Biometric recognition: the Senate wants an adapted legal framework

The Senate Law Commission released an information report on the use of biometric recognition in the public space on Wednesday. It pleads for a strict framework for the technology and delimits a few use cases that concern national security for which this technology could be used.

The rapporteurs recommend an experimental law for a period of three years. This framework would make it possible to define “the purposes for which biometric recognition could be the subject of new experiments by public actors or in spaces open to the public”.

If experiments have already taken place in the past, such as in Nice or in the Paris metro during the Covid crisis, none was intended to be permanent.

Technology reserved for exceptional cases

Among the authorized exceptions, the rapporteurs distinguish two cases: biometric identification “a posteriori” or “in real time”. With regard to a posteriori identification, the mission proposes to allow the use of biometrics in police files, within the framework of judicial investigations or intelligence operations. It also encourages, on an experimental basis, the search for perpetrators or potential victims of serious crimes, as well as the use of these techniques to identify wanted persons.
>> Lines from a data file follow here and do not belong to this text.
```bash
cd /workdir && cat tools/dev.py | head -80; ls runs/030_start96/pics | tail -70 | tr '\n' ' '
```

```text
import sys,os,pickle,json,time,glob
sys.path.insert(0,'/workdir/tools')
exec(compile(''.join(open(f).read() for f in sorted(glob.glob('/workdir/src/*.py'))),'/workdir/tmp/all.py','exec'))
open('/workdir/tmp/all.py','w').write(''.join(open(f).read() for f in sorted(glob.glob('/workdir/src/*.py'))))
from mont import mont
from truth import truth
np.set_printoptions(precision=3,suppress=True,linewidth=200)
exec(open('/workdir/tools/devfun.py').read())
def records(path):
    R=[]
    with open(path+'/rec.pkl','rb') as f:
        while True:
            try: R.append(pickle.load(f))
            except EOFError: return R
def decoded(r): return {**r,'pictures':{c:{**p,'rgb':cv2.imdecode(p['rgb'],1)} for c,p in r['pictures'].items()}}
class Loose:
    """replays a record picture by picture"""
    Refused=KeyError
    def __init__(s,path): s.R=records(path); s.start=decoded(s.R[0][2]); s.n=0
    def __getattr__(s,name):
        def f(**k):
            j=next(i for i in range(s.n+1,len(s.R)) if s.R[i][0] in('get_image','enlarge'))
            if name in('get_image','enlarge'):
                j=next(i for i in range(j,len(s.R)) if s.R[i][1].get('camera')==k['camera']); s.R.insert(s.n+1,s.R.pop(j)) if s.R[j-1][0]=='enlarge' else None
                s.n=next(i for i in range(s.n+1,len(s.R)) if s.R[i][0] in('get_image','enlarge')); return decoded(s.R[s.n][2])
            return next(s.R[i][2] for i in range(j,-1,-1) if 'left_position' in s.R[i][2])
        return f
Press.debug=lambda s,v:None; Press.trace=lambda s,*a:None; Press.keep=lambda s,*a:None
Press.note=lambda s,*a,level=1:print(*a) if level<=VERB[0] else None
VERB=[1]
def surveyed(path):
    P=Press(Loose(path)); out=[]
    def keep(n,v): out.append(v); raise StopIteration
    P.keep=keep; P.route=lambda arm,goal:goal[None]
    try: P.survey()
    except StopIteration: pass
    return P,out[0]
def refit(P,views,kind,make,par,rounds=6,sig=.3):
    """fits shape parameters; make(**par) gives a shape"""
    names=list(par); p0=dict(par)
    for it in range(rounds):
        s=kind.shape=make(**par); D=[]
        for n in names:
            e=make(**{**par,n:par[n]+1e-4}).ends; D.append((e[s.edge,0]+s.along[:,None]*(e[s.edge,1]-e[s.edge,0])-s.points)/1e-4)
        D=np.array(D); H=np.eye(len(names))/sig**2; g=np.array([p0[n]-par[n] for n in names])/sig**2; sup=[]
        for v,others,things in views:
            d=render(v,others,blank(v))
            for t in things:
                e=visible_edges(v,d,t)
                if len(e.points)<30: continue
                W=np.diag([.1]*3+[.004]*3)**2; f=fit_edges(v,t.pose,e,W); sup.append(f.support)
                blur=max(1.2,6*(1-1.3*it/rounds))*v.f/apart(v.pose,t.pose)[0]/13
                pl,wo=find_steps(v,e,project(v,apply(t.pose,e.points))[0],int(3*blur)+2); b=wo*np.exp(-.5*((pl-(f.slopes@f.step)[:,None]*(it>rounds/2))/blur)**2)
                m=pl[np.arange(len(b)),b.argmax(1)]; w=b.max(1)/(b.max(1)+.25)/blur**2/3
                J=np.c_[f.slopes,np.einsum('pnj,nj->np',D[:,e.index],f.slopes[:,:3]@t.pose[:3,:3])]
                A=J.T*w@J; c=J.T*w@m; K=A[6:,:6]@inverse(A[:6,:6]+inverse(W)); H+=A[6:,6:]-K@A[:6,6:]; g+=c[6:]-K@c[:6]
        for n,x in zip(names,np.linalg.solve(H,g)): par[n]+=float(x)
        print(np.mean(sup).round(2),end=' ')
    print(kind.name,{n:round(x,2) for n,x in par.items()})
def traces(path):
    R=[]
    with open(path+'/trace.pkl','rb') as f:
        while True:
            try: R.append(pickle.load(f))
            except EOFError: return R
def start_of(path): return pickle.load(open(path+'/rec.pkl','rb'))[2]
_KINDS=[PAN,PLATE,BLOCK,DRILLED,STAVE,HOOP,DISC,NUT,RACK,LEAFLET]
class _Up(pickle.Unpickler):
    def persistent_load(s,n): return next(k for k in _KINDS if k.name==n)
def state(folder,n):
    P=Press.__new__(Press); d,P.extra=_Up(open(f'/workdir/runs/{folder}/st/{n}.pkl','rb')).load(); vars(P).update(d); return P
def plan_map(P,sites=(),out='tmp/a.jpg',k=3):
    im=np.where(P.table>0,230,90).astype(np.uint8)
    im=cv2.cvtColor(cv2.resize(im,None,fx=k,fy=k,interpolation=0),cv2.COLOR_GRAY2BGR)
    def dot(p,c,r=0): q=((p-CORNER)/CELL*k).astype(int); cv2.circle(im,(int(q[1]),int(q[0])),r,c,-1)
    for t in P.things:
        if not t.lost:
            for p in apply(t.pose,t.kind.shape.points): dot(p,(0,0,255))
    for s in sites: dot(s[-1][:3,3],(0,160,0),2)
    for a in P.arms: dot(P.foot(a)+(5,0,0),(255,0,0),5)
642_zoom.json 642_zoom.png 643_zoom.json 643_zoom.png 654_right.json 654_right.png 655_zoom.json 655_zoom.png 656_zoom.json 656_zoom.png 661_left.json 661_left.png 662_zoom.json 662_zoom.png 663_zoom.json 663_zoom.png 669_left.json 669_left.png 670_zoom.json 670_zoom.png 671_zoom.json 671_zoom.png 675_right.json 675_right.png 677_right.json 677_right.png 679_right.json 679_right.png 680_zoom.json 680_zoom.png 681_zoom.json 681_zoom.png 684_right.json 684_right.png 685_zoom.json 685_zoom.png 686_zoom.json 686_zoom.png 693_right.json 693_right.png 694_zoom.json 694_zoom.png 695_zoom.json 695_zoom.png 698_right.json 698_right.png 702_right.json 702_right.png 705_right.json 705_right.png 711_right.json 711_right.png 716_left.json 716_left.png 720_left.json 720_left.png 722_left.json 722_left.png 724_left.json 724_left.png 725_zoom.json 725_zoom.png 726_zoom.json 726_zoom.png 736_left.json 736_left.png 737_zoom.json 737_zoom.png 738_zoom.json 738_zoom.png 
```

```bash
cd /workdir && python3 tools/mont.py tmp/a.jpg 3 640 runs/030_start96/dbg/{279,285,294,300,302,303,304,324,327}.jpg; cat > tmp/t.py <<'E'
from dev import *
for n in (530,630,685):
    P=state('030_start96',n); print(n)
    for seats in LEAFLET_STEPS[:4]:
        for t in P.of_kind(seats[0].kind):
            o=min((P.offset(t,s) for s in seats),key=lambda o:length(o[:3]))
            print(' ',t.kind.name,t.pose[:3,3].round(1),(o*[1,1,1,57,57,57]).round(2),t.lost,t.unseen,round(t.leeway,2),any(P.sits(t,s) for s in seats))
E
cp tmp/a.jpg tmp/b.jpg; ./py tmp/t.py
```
With regard to biometric identification in real time, the senators specify that this has a “particularly exceptional” character. The mission provides for three exceptions in the context of judicial investigations, in the administrative framework with a view to securing major events or sensitive sites against the terrorist threat, and, finally, in the event of imminent threats to national security.

The CNIL would be systematically consulted for any deployment of public and private uses, recommend the senators. They also recommend that the role of the CNIL be reaffirmed, so that it exercises a role of “policeman of biometric recognition” and that it conducts controls also a posteriori of the uses.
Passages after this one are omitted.